The bid letting date for this year’s construction is April 28, but plans were made available for contractors on March 31. This should give the projects more exposure and generate more interest. Construction begins June 5 and continues until November 2017.

Focus Areas

  • HMA overlay and rehab of concrete and methods of enhancing compaction – States are looking for longer lasting HMA overlays of concrete. New mix designs were developed to promote long-term performance, including how reflective cracking effects can be minimized through design or other joint treatment.
  • Cold central plant recycling – Other states have used reclaimed asphalt pavement stockpiles into plant mix base course mixes (layers below the wear surface) to effectively recycle these materials in a controlled mix design. How can these layers best be used and what type of surface mix or chip seal can be placed on top?
  • Fiber reinforced concrete pavements – Nationally, states want to get a better understanding of the beneficial use of fibers in concrete pavement layers. Is it worth the cost? How can it be best used in both thin city streets and higher volume roadways? Can it be used in new construction and in concrete overlays? The research will provide the answers.
  • Long-term effects of diamond grinding – Each state has aggregates that have been used in concrete pavements that are considered reactive aggregates. Questions arise as to whether diamond grinding might accelerate deterioration in these pavements. What types of topical sealers can be used to treat the surface after the diamond grinding will also be tested.
  • Early opening strength to traffic – What effect does heavy traffic loading have on the long-term performance of full-depth concrete pavement, as well as fast–setting repairs? Test sections will be loaded by a pickup truck in one lane early enough to produce shallow ruts in the surface. In the other lane, a loaded 18-wheeler will travel over the new concrete immediately after it sets, and then sequentially every six hours up to 30 hours. The long-term effects of these early loadings will then be evaluated.
  • Optimizing the mix components for contractors – What effect do low-cementitious content mixes have on long-term performance and constructability of concrete pavements?  Two low cementitious content mixes will be studied to give agencies a better understanding of cost savings. Can these savings be achieved without significantly affecting long-term performance?
  • Compacted concrete pavement for local streets – Compacted concrete pavement is a form of roller compacted concrete that has a standard concrete pavement surface texture. The RCC industry has been successful in Michigan and Kansas constructing CCP pavement on local streets.  This research will determine if the texture that is accomplished is durable in harsh freeze-thaw climates.
  • Recycled aggregates in aggregate base and larger sub-base materials – States continue to look for effective ways to recycle materials into unbound bases. This research will add to MnROAD’s understanding of recycled bases and what seasonal strength values can be used for advanced mechanistic designs–and how they are affected by size/gradation.
  • Maintaining poor pavements– Road owners continually have less funding to maintain their roadway systems. What practices should be used for stabilizing both hot mix asphalt and Portland cement concrete roadways when longer-term repairs cannot be done due to funding levels?
  • Partial depth repair of concrete pavements – Agencies continually seek improved materials and methods for the repair of concrete pavements. In this study, up to 15 innovative concrete pavement repair materials will be evaluated on the concrete panels of the westbound I-94 bypass parallel to the MnROAD mainline.
  • Thin overlays-Experimenting with very thin overlays could provide a real benefit for a lot the roads currently out there. The premise is that with thin overlays, the ride can be smoother and the life of older roads can be extended.

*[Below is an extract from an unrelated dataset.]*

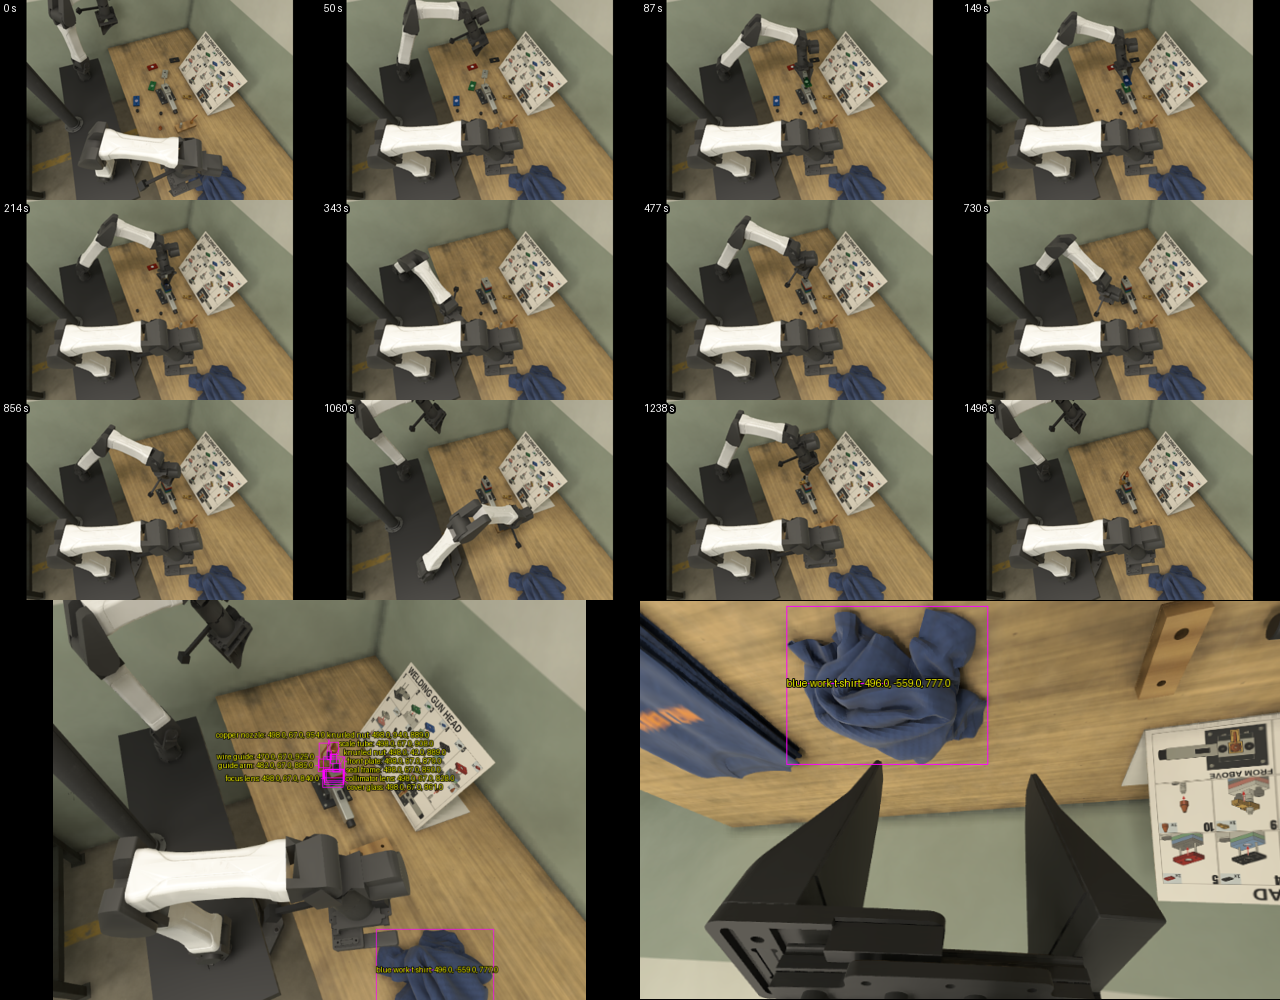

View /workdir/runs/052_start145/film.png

“We don’t often get to reconstruct random roads these days, and when we do, we have much better specifications for low temperature cracking. By the same token, we have to maintain all those older roads built before we had performance grade binders,” said Dave Van Deusen, Materials and Road Research Lab principal engineer. “We will be doing this makeover on an original section of MnROAD built back in the 90’s.”

In one experiment, there is a head-to-head comparison of thin overlays on two sections of road. One section has a thick base and subbase under the asphalt. The other has a heavy asphalt top with very little base.

Van Deusen says if they can get an extra five years of life out of road using thin overlays, he would be pleased. Often, he admits, he is surprised by how long these “short-term” fixes actually last.

Stay up-to-date on construction by signing up for email alerts at mndot.gov/mnroad.  

Partner States Get First Look at Minnesota Road Experiment

Walking along a half-mile segment of Co. Rd. 8 near Milaca last month, materials engineers from around the country got a first look at a shared test site for pavement preservation.

Nearly 60 one-tenth mile sections of Co. Rd. 8 and nearby Hwy 169 were recently treated with various combinations of fog seals, chip seals, crack seals, scrub seals and microsurfacing and a number of thin overlays. Data will be collected from these experimental test roads for three years and compared with the results of a similar experiment in Alabama, where the same test sections were also built on a low- and high-volume roadway, to see which techniques are the most effective for preserving road life.

“Evaluating pavement performance in both northern and southern climates will provide cost-effective solutions that can be implemented nationwide,” said Ben Worel, MnROAD operations engineer.

Photo of Barry Paye, Wisconsin DOT chief materials engineer; and Tim Clyne, MnDOT Metro District materials engineer.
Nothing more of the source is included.